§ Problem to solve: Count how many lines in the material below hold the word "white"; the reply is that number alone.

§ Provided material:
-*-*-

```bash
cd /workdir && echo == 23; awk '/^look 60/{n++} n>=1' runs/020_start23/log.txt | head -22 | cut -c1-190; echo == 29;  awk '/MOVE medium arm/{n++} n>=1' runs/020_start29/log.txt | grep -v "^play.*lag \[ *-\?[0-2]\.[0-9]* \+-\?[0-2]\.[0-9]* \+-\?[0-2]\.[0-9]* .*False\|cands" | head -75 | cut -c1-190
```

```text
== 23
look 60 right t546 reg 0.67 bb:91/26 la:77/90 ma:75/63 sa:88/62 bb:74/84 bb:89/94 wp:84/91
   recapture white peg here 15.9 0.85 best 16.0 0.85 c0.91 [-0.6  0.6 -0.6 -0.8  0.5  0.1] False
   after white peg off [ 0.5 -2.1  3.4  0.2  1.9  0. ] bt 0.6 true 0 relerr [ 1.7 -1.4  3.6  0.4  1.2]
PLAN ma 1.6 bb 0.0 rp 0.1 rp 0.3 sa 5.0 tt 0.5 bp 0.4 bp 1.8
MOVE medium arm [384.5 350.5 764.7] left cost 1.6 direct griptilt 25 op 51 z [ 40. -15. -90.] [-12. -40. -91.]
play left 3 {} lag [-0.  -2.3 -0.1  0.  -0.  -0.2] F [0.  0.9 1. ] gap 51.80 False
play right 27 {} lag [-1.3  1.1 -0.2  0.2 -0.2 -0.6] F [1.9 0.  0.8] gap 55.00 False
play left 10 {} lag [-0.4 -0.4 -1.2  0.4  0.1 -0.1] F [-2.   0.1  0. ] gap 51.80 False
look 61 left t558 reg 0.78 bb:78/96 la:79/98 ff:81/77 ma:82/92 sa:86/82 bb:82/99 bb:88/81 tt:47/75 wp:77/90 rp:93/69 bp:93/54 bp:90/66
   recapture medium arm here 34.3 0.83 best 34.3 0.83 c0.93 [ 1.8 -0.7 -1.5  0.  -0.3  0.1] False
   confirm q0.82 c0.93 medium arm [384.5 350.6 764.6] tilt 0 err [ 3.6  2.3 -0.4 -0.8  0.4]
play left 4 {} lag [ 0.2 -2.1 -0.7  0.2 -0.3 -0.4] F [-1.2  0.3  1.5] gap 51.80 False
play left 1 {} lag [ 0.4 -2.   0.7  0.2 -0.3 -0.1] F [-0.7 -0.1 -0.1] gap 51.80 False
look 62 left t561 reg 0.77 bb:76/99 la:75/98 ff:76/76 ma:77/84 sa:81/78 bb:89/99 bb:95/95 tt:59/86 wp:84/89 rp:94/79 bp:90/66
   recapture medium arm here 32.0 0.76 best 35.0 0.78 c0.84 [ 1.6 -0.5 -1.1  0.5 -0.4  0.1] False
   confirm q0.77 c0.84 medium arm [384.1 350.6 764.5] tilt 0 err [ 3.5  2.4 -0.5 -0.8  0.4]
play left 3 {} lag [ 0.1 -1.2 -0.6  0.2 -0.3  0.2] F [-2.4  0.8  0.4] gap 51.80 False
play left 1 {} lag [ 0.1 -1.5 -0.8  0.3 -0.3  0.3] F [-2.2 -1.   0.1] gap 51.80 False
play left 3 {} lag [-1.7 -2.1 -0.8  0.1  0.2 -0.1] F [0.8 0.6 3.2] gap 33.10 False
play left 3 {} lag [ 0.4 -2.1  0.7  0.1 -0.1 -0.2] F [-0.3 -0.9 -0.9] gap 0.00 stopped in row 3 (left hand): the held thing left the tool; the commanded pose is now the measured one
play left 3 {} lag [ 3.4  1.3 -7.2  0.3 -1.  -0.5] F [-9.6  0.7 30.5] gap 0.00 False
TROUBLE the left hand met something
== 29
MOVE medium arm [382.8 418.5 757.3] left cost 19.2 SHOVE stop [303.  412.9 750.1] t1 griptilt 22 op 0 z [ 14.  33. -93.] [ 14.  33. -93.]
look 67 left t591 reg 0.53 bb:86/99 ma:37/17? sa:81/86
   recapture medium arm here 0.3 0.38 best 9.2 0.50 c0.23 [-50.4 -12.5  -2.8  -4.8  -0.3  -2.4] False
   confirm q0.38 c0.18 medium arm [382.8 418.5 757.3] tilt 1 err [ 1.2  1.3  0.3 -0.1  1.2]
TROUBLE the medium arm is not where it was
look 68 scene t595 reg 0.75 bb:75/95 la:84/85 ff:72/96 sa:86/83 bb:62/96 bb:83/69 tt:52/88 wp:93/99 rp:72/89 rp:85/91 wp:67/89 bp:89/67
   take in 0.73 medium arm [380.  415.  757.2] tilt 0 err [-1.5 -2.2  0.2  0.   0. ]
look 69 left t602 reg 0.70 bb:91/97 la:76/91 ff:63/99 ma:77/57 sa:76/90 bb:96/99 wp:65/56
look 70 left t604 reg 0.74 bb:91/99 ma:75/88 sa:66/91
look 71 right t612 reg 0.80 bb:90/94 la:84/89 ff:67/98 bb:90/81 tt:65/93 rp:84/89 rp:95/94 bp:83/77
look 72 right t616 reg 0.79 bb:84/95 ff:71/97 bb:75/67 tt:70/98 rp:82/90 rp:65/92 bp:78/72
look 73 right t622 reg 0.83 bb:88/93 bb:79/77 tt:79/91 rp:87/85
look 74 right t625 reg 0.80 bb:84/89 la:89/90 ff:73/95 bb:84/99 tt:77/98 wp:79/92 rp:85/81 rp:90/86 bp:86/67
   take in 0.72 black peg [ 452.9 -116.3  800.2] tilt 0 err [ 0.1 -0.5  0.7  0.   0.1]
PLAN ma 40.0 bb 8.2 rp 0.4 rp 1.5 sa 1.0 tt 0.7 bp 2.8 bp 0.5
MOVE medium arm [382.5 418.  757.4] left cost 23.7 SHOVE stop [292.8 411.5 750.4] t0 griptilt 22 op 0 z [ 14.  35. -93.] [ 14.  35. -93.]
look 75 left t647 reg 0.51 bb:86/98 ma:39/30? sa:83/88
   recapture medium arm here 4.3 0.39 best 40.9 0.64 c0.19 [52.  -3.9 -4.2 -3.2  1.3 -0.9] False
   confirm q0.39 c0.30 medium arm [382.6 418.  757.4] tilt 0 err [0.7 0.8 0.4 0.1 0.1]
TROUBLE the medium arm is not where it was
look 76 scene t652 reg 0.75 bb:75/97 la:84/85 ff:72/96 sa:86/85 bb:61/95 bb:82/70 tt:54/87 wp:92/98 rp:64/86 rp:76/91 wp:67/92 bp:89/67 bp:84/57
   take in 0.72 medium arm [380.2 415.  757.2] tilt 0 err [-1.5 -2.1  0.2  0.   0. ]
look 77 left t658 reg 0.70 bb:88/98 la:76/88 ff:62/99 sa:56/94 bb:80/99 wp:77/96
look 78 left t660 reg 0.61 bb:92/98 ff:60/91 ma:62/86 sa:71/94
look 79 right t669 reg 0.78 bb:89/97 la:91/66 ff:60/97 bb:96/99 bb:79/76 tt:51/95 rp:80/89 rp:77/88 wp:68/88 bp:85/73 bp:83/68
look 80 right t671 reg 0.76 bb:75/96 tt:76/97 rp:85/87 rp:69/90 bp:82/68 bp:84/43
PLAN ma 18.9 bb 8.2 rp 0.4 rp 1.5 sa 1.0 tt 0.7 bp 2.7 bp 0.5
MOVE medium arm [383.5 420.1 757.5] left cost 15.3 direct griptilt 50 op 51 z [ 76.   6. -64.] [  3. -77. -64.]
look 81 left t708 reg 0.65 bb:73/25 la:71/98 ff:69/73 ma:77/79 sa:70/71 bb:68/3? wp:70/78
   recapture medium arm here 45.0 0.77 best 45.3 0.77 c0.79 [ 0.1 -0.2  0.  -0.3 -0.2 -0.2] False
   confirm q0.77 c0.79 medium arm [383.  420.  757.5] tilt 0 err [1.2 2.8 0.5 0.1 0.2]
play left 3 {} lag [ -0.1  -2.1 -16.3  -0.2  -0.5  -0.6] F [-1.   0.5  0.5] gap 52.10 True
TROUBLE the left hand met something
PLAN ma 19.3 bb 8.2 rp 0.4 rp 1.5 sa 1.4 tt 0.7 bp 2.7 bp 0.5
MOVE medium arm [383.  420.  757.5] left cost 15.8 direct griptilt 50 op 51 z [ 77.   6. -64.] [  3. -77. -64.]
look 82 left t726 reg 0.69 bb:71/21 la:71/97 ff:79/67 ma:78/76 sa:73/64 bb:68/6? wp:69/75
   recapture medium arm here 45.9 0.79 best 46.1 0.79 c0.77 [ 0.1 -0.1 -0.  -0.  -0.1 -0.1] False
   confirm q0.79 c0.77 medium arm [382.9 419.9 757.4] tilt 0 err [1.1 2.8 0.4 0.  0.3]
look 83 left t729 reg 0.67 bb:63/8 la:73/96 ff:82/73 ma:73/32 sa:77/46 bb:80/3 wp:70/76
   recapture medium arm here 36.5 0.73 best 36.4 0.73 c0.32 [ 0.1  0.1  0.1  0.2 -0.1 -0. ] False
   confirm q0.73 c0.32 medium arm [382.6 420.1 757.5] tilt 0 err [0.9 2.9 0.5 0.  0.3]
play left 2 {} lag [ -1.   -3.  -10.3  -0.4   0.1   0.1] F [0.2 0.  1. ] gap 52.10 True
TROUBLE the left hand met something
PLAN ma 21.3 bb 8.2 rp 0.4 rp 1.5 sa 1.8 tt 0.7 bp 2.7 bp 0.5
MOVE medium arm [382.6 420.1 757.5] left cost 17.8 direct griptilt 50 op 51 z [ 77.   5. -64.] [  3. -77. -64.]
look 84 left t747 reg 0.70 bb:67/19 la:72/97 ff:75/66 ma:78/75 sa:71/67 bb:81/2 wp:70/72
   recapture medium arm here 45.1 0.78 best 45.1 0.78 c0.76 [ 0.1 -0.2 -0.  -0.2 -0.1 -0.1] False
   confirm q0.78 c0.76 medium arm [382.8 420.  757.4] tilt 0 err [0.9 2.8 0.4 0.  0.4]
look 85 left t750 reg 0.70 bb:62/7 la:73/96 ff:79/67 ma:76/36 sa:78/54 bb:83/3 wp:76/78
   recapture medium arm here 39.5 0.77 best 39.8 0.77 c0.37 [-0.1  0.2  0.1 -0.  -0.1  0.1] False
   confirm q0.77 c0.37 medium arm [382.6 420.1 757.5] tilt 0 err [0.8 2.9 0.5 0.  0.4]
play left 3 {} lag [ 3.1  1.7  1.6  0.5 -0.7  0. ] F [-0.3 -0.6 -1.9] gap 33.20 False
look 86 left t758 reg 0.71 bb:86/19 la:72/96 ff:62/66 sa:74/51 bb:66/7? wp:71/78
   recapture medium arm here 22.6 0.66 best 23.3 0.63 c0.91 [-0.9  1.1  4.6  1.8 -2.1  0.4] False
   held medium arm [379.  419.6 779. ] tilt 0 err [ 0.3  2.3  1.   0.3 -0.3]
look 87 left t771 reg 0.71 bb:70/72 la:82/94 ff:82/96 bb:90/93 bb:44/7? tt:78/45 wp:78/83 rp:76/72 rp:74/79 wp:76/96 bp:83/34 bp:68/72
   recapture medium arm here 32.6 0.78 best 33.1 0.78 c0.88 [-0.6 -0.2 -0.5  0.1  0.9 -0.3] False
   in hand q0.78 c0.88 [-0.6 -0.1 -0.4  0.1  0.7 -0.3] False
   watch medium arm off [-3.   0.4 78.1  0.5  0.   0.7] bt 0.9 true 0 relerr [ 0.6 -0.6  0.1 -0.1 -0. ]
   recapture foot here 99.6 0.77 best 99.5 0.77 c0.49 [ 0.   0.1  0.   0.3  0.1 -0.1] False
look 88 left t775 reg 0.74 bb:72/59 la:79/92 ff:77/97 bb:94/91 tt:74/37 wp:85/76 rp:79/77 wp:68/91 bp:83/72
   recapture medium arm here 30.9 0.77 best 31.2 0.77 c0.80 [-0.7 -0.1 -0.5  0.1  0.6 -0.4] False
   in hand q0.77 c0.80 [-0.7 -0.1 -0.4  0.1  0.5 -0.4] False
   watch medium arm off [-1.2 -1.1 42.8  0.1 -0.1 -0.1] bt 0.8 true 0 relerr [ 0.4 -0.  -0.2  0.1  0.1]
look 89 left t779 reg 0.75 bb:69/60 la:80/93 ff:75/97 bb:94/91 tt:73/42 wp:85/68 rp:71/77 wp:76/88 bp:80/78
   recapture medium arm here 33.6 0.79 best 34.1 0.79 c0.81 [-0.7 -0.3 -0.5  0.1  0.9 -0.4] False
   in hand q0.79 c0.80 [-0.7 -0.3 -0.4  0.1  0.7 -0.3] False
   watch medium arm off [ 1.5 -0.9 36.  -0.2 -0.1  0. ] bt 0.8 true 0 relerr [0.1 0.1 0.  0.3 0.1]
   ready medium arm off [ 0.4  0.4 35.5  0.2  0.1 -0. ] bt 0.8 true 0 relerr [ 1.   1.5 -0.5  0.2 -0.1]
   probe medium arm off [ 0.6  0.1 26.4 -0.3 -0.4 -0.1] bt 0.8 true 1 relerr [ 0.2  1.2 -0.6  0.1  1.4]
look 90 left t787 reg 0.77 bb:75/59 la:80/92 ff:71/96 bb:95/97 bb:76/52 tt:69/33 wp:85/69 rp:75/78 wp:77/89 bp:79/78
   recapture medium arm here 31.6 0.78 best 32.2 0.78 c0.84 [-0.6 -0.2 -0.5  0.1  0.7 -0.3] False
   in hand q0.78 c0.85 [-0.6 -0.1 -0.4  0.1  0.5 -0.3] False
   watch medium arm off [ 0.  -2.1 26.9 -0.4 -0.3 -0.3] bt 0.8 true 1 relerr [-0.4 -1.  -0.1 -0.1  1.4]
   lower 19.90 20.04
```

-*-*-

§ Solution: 2